As circGFRα1 functioned as a ceRNA, it might be exported to the cytoplasm in an m⁶A-dependent manner. To study whether m⁶A modification occurs in circGFRα1, we first predicted the m⁶A sites using an online bioinformatic tool, m6Avar², and found three RRACU m⁶A sequence motifs located in circGFRα1. Next, we performed methylated RNA immunoprecipitation (Me-RIP)–qPCR assays and found that the m⁶A level of circGFRα1 in FGSCs was very high (Figure 5A).

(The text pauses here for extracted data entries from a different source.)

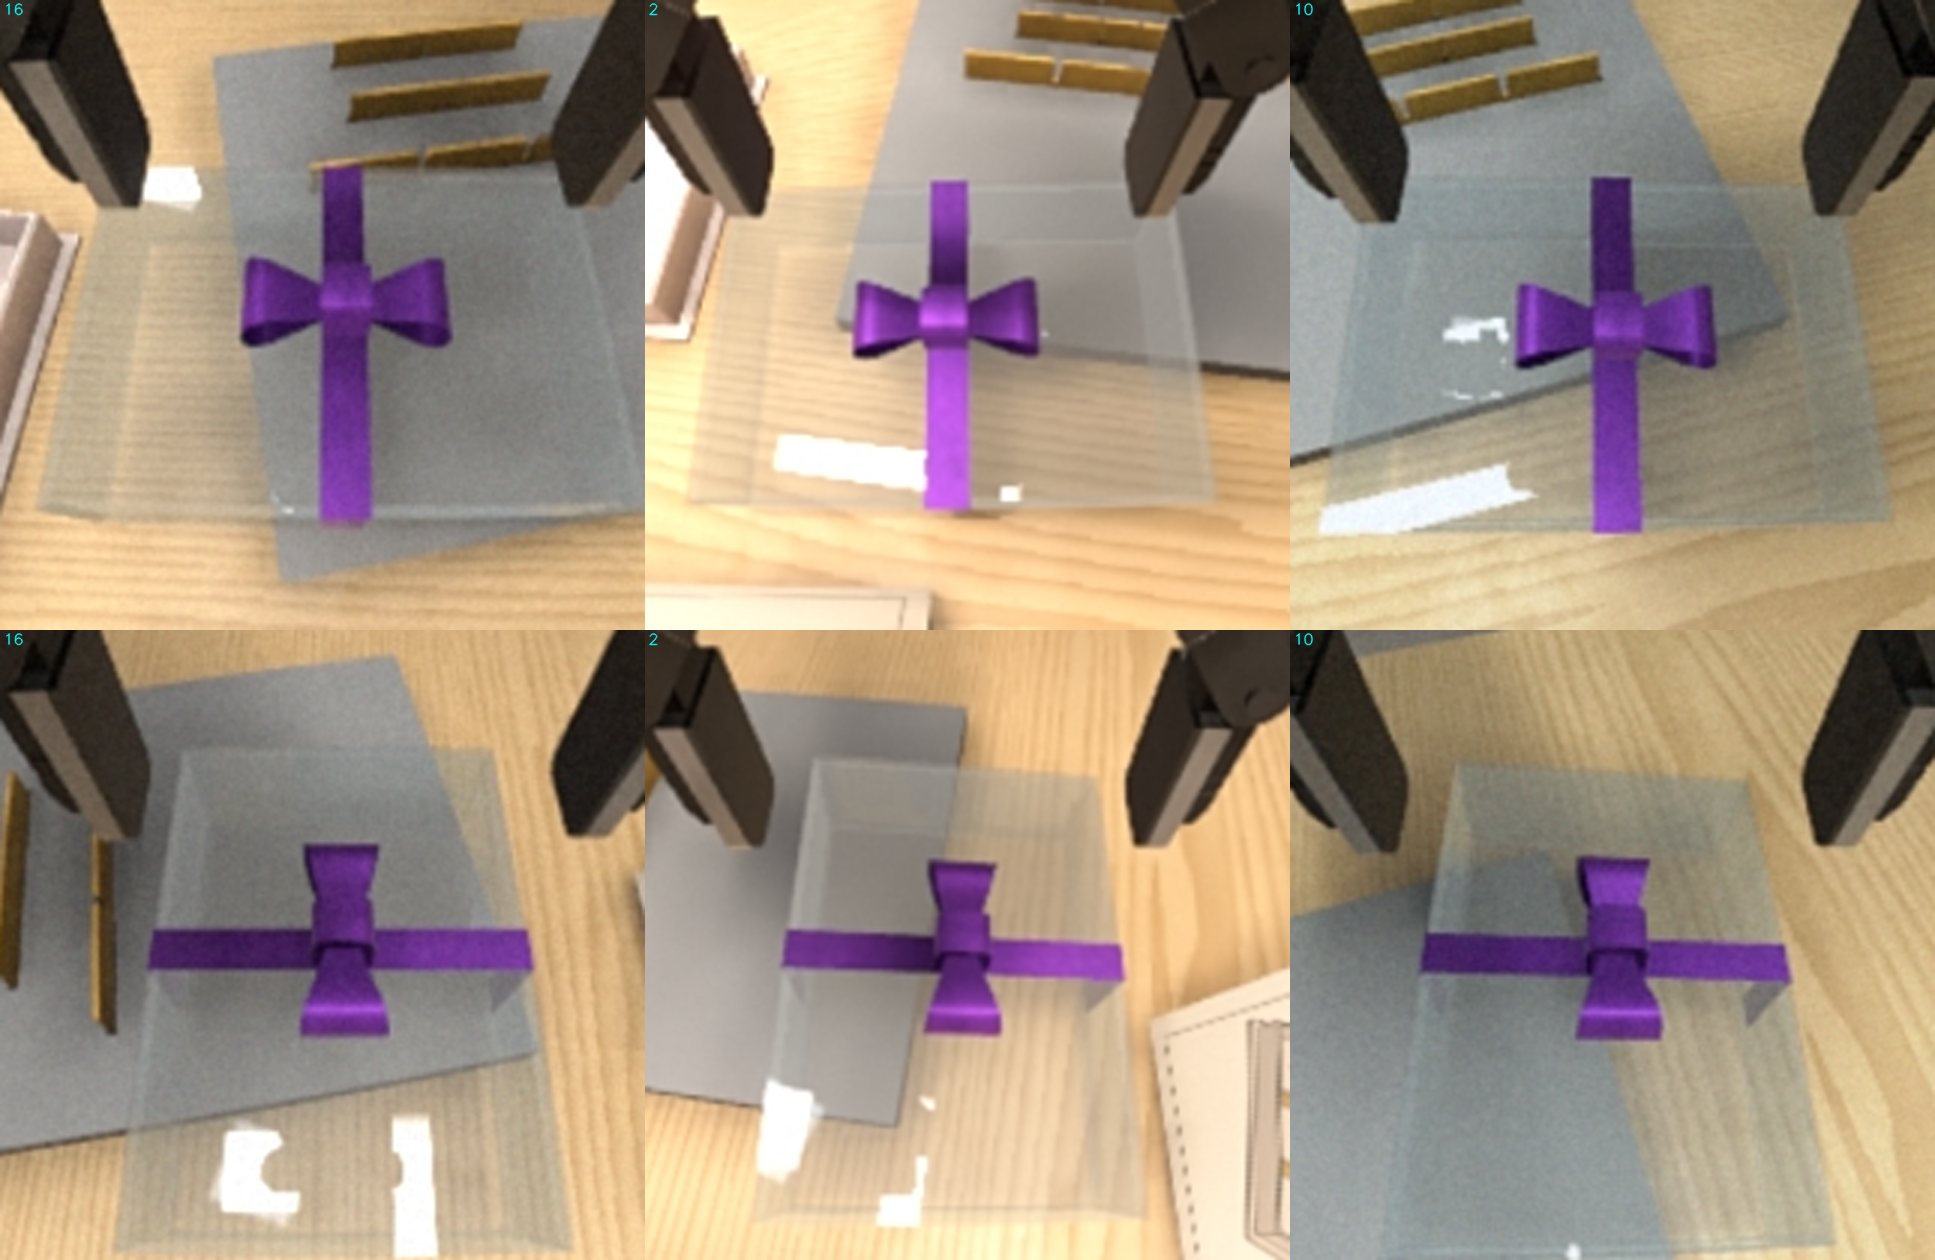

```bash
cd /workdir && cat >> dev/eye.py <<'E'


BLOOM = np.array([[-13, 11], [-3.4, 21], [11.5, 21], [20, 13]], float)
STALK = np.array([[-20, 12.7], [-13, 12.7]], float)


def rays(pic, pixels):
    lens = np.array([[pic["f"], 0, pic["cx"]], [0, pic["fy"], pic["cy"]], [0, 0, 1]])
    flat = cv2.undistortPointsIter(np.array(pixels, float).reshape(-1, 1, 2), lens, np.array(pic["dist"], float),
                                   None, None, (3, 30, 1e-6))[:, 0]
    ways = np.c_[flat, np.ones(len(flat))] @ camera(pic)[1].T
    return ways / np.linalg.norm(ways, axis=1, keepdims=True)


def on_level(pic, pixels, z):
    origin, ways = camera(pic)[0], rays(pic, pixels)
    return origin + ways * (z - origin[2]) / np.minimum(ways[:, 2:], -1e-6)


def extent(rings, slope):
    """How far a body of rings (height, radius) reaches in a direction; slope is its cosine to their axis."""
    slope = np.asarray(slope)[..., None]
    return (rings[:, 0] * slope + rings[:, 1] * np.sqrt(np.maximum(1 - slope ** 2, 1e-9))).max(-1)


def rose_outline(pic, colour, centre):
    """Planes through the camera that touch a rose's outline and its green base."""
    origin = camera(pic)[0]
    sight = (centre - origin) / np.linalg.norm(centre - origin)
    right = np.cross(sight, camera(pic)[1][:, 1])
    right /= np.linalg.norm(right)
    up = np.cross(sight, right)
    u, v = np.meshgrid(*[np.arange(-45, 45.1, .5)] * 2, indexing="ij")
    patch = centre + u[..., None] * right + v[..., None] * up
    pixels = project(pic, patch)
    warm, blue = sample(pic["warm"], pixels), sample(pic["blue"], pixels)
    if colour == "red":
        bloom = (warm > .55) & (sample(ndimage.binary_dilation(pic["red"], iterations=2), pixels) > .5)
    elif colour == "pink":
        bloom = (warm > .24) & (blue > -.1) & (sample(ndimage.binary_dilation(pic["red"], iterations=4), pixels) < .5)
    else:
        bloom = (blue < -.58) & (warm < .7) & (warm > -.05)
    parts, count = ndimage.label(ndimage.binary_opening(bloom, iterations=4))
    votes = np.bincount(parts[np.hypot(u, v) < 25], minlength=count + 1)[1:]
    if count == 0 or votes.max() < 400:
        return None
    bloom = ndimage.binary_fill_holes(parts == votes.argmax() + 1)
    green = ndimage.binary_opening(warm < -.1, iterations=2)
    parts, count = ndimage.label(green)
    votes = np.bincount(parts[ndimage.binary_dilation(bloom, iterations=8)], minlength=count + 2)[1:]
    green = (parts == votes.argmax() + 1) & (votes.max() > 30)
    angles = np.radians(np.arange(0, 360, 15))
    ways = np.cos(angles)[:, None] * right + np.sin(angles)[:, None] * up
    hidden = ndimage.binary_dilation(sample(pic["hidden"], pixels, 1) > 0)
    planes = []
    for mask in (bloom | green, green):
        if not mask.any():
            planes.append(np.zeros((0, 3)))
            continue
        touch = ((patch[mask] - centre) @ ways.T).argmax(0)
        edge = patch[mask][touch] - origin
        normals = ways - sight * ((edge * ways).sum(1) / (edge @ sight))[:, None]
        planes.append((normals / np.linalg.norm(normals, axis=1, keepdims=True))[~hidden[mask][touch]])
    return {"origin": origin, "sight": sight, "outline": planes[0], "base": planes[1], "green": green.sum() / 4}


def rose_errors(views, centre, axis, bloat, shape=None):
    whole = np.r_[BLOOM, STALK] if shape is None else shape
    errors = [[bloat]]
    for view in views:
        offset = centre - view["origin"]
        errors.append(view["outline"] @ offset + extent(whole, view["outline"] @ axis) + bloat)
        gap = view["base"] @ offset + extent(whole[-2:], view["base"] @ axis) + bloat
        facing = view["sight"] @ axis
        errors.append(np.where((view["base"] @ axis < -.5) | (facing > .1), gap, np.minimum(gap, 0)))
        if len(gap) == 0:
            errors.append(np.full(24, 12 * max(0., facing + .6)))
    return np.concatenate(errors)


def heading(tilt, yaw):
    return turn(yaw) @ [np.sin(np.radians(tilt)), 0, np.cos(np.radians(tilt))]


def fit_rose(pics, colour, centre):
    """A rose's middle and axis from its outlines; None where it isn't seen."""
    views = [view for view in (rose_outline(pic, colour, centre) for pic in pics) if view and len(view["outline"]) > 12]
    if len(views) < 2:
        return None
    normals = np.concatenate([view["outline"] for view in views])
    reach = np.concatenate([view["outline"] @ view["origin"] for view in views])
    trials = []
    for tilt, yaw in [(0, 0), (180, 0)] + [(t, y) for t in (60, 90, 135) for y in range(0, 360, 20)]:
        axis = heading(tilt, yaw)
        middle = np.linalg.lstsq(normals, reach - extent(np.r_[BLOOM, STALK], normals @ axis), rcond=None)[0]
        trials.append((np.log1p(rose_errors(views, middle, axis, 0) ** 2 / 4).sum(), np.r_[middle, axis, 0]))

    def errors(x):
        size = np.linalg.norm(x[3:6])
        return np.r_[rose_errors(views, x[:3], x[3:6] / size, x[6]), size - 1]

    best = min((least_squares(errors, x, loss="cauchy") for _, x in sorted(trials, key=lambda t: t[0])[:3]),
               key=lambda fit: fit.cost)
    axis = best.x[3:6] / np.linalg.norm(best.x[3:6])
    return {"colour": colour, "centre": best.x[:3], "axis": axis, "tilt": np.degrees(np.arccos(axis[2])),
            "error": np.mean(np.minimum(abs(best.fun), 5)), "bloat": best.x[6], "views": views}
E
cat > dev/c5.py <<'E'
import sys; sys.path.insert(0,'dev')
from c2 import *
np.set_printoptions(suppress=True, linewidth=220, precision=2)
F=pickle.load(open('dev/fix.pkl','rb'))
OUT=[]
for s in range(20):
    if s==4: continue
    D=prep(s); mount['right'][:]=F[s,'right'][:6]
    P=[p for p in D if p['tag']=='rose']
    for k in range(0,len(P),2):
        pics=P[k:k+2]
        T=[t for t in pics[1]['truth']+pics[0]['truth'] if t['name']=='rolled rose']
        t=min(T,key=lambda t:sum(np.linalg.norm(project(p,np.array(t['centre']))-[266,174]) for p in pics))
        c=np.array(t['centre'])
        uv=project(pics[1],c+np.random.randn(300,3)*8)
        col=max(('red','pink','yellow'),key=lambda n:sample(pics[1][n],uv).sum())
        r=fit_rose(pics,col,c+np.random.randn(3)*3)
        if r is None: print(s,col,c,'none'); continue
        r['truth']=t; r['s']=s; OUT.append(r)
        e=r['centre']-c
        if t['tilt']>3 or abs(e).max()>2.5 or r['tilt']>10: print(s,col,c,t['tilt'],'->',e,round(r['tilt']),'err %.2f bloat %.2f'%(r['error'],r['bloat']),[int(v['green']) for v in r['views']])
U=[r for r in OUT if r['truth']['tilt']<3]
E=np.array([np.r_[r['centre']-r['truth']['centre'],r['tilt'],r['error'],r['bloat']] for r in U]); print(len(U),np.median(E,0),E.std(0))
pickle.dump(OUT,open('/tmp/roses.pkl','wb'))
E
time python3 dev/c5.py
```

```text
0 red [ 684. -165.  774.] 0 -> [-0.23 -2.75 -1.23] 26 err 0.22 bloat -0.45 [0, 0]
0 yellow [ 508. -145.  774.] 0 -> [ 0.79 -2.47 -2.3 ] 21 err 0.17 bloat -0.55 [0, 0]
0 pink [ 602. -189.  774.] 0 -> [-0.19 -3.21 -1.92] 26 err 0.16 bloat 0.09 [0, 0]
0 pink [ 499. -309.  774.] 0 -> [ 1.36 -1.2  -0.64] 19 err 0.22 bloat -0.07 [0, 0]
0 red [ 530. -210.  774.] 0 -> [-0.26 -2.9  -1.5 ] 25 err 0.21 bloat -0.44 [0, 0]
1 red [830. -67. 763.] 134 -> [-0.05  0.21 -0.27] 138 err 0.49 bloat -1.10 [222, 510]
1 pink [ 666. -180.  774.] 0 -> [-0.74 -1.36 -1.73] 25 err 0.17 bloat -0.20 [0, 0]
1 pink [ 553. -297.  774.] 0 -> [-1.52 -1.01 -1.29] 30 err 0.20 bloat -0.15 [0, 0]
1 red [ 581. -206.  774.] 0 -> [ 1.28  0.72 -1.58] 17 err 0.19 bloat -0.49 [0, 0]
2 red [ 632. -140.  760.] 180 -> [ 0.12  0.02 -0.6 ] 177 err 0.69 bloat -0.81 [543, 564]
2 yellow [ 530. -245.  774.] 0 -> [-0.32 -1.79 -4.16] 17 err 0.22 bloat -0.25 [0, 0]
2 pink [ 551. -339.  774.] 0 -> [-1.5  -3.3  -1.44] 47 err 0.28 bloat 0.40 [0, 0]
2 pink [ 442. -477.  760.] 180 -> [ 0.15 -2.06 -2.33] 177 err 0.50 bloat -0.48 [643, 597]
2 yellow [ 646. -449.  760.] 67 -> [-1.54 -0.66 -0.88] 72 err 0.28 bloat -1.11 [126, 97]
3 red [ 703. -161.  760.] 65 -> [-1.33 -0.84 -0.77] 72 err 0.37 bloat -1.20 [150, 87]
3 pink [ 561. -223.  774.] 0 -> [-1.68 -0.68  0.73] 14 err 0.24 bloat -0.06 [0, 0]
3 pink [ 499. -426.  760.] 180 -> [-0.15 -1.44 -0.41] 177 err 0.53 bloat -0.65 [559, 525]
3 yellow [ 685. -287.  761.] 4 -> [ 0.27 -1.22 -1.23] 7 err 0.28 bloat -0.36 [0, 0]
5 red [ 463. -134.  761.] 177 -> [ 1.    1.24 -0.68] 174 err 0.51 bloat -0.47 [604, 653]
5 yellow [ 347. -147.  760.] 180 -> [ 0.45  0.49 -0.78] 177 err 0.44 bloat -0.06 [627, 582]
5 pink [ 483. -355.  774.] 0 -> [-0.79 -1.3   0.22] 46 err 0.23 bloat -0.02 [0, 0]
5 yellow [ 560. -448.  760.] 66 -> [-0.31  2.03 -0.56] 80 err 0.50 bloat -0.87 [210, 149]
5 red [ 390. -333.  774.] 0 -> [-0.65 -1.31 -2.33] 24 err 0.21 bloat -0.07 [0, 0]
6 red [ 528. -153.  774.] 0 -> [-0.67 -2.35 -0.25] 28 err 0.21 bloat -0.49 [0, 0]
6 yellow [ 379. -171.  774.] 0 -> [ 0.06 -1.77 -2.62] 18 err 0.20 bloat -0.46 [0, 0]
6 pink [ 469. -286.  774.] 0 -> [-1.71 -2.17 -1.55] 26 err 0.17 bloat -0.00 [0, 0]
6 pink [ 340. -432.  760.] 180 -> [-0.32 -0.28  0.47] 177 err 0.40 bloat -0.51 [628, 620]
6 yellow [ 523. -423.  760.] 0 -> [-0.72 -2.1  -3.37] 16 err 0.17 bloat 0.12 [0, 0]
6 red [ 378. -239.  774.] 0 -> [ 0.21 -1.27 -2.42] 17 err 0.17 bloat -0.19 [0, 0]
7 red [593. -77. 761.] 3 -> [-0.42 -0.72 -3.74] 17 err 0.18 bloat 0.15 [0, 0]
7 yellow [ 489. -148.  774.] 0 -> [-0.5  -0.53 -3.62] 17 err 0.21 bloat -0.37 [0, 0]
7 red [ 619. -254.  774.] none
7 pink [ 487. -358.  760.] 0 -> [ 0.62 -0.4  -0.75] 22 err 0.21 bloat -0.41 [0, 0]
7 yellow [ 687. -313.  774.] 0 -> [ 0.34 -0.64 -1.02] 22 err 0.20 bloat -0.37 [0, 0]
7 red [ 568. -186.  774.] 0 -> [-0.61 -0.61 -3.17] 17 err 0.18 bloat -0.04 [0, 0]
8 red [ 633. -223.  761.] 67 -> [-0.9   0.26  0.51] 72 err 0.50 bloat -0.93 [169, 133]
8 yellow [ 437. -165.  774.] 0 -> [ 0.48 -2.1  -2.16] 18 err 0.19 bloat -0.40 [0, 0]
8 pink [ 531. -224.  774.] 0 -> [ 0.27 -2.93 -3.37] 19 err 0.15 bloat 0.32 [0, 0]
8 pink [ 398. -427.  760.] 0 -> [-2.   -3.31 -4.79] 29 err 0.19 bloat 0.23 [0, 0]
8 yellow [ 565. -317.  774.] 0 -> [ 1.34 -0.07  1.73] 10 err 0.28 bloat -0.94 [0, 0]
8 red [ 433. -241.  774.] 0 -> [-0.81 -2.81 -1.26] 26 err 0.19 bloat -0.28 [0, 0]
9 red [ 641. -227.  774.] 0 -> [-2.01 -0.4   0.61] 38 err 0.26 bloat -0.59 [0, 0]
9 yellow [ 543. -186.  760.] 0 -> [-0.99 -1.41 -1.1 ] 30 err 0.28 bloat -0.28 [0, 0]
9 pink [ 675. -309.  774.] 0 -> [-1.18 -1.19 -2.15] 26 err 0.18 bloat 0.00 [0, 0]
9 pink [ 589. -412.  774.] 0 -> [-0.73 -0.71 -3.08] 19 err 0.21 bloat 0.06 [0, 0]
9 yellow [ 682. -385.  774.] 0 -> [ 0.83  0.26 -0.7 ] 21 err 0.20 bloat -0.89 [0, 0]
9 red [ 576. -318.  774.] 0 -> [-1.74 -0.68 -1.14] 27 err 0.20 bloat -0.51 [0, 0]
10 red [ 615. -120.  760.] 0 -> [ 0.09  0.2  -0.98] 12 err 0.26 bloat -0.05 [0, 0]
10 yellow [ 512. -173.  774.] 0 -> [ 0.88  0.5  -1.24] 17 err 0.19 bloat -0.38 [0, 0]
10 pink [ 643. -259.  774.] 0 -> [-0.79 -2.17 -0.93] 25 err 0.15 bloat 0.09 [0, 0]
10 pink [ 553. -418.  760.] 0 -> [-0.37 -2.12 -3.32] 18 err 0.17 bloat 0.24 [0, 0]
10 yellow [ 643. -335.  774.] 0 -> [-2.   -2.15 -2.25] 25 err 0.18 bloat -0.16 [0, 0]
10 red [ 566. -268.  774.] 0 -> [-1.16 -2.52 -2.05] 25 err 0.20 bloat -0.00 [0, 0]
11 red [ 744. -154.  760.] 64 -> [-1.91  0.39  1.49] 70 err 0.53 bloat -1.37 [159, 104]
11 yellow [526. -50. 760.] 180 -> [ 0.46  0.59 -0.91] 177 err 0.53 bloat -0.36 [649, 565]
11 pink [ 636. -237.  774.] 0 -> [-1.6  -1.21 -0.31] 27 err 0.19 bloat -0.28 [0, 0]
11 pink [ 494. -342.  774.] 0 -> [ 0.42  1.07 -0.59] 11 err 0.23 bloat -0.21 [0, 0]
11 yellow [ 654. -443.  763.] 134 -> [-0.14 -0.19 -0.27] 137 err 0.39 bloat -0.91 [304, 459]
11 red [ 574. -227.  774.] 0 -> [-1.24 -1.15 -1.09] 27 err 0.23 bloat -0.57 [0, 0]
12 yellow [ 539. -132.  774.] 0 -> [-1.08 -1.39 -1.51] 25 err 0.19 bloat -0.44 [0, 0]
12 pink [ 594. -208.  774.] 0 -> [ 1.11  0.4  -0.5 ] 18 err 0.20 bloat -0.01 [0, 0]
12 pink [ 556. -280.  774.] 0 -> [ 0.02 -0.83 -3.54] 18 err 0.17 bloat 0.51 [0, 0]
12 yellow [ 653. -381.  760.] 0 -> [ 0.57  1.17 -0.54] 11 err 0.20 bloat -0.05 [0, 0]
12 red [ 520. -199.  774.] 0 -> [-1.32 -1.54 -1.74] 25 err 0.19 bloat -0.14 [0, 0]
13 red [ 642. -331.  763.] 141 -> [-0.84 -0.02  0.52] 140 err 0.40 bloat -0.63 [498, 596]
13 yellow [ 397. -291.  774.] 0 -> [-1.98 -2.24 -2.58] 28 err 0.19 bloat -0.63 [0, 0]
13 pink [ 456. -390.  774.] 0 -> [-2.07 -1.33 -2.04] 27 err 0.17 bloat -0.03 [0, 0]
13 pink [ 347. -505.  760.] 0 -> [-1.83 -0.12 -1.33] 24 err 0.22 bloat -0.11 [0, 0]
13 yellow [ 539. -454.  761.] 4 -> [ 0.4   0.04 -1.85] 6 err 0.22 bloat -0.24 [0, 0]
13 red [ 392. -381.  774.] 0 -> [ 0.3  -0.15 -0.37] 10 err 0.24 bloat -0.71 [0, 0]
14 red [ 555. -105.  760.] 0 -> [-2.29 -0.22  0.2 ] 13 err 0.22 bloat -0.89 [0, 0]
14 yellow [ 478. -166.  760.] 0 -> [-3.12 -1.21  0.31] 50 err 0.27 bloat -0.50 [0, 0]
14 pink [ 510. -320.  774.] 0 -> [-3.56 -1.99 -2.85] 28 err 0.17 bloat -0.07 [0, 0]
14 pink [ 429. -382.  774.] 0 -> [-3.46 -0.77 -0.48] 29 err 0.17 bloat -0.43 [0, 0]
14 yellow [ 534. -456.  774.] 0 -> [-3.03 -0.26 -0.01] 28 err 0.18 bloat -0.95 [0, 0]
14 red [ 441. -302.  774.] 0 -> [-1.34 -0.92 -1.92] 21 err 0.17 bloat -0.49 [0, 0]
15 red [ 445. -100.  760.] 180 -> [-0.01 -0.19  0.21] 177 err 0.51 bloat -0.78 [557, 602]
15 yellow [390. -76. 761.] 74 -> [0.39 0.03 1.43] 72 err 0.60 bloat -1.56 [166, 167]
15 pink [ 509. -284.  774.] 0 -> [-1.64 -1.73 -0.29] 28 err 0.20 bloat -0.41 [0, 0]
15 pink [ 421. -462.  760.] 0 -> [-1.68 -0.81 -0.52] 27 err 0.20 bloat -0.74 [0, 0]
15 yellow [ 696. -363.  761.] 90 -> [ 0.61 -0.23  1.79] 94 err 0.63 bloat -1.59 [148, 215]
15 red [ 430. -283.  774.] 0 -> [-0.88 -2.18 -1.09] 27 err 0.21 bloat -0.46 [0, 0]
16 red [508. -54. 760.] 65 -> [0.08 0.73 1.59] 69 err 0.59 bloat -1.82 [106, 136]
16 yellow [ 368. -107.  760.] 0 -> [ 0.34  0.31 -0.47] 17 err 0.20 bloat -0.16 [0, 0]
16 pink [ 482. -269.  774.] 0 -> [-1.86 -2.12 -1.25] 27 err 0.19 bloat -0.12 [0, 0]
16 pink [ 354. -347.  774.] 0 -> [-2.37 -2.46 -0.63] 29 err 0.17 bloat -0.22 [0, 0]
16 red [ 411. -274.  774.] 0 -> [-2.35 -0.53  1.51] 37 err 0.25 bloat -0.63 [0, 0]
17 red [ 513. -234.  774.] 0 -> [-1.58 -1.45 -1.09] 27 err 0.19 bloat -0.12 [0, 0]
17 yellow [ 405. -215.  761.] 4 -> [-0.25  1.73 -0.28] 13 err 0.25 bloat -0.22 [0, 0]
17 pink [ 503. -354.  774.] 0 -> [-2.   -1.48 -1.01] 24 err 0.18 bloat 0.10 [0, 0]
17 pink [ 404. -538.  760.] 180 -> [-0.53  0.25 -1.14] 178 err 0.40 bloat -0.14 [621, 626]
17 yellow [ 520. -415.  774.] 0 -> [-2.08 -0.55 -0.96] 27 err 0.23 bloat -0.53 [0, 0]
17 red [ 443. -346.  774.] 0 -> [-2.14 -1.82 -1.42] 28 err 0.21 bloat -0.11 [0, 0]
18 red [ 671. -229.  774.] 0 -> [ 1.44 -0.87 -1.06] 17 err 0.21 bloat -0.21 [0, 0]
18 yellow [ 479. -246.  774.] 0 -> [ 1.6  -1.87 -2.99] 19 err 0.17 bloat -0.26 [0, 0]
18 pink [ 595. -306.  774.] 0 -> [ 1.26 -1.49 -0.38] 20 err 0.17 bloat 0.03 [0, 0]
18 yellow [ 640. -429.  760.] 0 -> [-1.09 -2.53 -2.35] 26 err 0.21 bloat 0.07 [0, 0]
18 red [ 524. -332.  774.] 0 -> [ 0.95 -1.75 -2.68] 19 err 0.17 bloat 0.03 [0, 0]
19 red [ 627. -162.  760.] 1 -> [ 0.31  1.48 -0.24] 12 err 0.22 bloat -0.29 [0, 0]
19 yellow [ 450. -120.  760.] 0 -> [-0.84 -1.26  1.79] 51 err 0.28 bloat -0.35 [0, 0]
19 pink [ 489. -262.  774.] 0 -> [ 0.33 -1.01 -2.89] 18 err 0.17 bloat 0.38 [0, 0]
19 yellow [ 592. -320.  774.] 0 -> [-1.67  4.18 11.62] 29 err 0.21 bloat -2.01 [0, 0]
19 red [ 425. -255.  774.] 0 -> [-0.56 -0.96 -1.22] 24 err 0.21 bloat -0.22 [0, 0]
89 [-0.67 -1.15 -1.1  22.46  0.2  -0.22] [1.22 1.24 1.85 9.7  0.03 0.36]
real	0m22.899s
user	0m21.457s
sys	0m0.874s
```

We then performed shRNA-mediated silencing of METTL14, a core component of the m⁶A methylase complex, and found that downregulation of METTL14 resulted in decreases in the m⁶A levels of both total RNA and circGFRα1 (Figures 5B,C). The results of METTL14 knockdown were confirmed by western blotting (Supplementary Figure 2A). We then investigated whether m⁶A modification could affect the RNA metabolism of circGFRα1. Knockdown of METTL14 did not lead to a change in the expression of circGFRα1 (Supplementary Figure 2B).

In addition, we performed FISH and cytoplasmic and nuclear mRNA fractionation experiments, and found that silencing of METTL14 significantly increased the nuclear circGFRα1 content (Figures 5D,E, p < 0.001). We also found that, when circGFRα1 was overexpressed, both nuclear and cytoplasmic circGFRα1 levels were increased, particularly in the cytoplasmic fraction (Figure 5F, p < 0.001). By browsing the junction sequence in circGFRα1, we identified that the GGACU motif was a putative m⁶A motif. Once we mutated the GGACU m⁶A motif in a circGFRα1-overexpressing construct, although both nuclear and cytoplasmic circGFRα1 levels were increased, the main increase occurred in the nuclear fraction (Figure 5G, p < 0.001). These findings indicated that m⁶A modification of circGFRα1 facilitated circGFRα1 export from the nucleus to the cytoplasm in an m⁶A-dependent manner and that m⁶A modification of circGFRα1 are important for FGSC development.